Beavers entered 2024 looking to add more power to his approach. He has a target OPS to maintain — between .850 and .900 — and emphasizes slugging percentage rather than on-base rate to achieve that.

He worked on staying more balanced in his swing. Before, the outfielder kept too much weight on his back leg. Now, Beavers distributes it evenly and explodes forward with his front side. The 22-year-old had 11 home runs in 119 games last season. He’s already hit nine in 65 games this year.

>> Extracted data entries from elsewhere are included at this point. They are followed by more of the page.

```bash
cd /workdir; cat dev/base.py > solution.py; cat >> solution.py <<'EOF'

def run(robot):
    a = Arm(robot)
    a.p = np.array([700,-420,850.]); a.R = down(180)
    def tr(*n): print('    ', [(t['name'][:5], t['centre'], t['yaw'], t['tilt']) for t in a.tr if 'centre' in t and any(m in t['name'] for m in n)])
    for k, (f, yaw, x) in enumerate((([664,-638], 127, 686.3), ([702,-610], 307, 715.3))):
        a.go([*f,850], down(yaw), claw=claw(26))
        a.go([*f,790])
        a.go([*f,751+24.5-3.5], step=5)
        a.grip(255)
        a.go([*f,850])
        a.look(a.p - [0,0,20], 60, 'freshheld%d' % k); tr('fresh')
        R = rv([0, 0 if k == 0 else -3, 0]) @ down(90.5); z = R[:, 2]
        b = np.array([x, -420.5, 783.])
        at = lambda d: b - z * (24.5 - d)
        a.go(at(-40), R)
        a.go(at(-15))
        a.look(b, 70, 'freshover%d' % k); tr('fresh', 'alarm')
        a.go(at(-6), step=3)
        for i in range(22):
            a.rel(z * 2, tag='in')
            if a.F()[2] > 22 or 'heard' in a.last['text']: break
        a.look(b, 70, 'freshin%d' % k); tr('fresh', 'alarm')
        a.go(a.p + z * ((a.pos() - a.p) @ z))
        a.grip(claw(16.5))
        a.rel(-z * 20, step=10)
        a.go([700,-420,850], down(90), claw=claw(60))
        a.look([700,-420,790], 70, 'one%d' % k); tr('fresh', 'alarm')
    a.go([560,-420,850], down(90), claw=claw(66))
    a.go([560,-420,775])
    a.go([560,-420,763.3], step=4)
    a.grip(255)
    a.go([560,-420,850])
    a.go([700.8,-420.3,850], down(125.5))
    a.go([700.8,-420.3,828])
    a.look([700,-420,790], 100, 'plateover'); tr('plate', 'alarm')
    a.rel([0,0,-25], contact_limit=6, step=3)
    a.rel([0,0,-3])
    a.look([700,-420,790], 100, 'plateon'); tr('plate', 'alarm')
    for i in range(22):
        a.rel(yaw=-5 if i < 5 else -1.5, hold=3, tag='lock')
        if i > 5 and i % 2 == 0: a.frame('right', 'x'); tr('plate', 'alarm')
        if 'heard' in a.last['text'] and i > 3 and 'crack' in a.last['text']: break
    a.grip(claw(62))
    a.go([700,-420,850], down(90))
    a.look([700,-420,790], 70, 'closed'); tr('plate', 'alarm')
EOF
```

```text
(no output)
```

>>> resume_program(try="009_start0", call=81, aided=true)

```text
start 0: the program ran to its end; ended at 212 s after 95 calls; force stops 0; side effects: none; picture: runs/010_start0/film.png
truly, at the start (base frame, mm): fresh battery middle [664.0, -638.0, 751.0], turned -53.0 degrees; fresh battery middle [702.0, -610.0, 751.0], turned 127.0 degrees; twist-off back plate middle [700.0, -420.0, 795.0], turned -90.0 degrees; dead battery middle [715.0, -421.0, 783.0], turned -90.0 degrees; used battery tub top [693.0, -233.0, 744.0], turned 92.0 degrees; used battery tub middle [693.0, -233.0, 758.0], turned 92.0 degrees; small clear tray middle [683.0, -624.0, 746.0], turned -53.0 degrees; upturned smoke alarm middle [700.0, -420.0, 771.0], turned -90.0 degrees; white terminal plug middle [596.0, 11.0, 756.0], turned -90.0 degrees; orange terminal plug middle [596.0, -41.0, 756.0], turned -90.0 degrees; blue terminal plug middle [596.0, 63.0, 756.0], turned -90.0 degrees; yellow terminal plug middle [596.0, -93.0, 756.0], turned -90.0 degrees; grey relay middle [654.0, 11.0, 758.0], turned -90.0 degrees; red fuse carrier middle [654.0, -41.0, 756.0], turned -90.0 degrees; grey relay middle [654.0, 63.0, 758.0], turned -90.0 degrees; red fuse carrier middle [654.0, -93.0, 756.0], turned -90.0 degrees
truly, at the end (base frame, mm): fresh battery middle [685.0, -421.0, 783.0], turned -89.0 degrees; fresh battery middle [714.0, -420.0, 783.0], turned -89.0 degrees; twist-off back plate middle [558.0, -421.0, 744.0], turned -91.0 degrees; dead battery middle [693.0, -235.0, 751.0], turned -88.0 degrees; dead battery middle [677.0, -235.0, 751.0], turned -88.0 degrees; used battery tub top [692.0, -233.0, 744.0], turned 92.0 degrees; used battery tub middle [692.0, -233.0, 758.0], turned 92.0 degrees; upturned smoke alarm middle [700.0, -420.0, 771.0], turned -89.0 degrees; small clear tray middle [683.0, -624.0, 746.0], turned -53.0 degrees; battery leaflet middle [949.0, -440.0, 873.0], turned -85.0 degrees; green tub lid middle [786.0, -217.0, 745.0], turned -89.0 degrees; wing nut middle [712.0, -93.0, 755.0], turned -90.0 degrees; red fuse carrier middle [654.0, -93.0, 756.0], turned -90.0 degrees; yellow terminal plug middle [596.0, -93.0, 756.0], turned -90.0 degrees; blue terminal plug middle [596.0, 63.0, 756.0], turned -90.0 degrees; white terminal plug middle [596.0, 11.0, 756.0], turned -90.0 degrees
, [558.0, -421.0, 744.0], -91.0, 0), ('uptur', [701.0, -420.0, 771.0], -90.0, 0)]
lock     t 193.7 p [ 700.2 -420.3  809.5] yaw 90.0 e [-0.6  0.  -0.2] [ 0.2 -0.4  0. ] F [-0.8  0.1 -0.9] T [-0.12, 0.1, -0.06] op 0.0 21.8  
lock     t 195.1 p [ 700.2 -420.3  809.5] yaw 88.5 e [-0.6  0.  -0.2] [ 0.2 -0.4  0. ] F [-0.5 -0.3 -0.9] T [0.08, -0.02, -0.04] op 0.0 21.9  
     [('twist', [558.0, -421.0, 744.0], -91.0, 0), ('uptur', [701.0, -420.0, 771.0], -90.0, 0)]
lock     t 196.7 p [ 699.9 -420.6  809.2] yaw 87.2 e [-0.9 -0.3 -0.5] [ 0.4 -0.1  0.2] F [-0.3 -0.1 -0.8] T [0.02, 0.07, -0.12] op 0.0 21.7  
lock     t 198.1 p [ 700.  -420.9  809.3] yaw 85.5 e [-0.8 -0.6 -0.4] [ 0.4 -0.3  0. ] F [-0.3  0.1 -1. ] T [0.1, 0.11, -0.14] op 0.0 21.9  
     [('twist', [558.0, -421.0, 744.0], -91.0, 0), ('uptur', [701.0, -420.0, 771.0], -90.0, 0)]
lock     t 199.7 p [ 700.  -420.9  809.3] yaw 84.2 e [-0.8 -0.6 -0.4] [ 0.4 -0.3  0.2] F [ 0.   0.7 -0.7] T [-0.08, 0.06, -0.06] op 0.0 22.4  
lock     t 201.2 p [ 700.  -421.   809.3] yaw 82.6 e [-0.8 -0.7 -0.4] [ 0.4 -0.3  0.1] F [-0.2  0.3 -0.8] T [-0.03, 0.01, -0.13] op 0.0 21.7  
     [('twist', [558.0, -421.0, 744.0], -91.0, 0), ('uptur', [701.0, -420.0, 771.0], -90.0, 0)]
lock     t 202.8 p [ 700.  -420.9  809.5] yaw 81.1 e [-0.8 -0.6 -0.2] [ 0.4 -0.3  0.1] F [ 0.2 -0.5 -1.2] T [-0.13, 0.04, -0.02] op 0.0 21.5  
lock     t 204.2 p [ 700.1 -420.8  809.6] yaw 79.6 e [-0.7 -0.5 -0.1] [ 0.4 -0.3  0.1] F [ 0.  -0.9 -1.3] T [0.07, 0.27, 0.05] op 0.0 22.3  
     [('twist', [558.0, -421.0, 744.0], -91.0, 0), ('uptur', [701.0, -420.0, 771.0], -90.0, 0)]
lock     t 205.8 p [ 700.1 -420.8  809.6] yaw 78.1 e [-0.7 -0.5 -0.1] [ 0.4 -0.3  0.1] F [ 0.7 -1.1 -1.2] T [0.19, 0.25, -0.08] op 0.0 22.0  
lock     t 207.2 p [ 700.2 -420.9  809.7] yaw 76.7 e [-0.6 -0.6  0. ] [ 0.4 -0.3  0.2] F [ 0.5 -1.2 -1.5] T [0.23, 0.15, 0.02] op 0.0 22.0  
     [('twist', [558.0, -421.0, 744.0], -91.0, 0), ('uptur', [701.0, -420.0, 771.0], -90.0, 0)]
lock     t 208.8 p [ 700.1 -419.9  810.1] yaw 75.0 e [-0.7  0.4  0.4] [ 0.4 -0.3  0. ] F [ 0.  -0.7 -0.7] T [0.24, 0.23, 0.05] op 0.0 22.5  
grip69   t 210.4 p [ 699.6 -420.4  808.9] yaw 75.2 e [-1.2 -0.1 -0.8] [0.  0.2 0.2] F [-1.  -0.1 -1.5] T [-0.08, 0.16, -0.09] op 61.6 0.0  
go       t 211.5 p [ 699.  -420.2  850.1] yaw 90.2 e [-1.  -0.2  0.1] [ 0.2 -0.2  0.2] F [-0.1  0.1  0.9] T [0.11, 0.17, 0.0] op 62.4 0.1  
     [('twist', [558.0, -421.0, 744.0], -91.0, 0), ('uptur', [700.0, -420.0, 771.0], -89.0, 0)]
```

Wagner spent his offseason not making mechanical adjustments, but working back from offseason surgery to repair a fractured hand. The 22-year-old is hitting just .109 with a .365 OPS in 19 games for Bowie this season. The infielder’s hand is no longer a hindrance, he said, but he’s now on the Baysox’s injured list with a lower back injury.

“Baseball’s not a very easy game,” Wagner said. “It’s not going to come back to you just like that. It’s going to take some time. I think that’s one thing I’ve had to realize. Even though I’ve played this game my whole life, it’s going to take some time to get back comfortable.”

Beavers and Wagner’s once-conjoined careers are splitting. They’re aware it’s unlikely they’ll play together for much longer, an unfortunate reminder that journeys for minor league players are rarely straightforward.

One could continue his rise to the majors while the other stumbles and never makes it. Or a deadline move could rip them apart. They’re prepared for either outcome. Afternoons on Lake Manatee provided ample time to begin a bond no transaction can erase.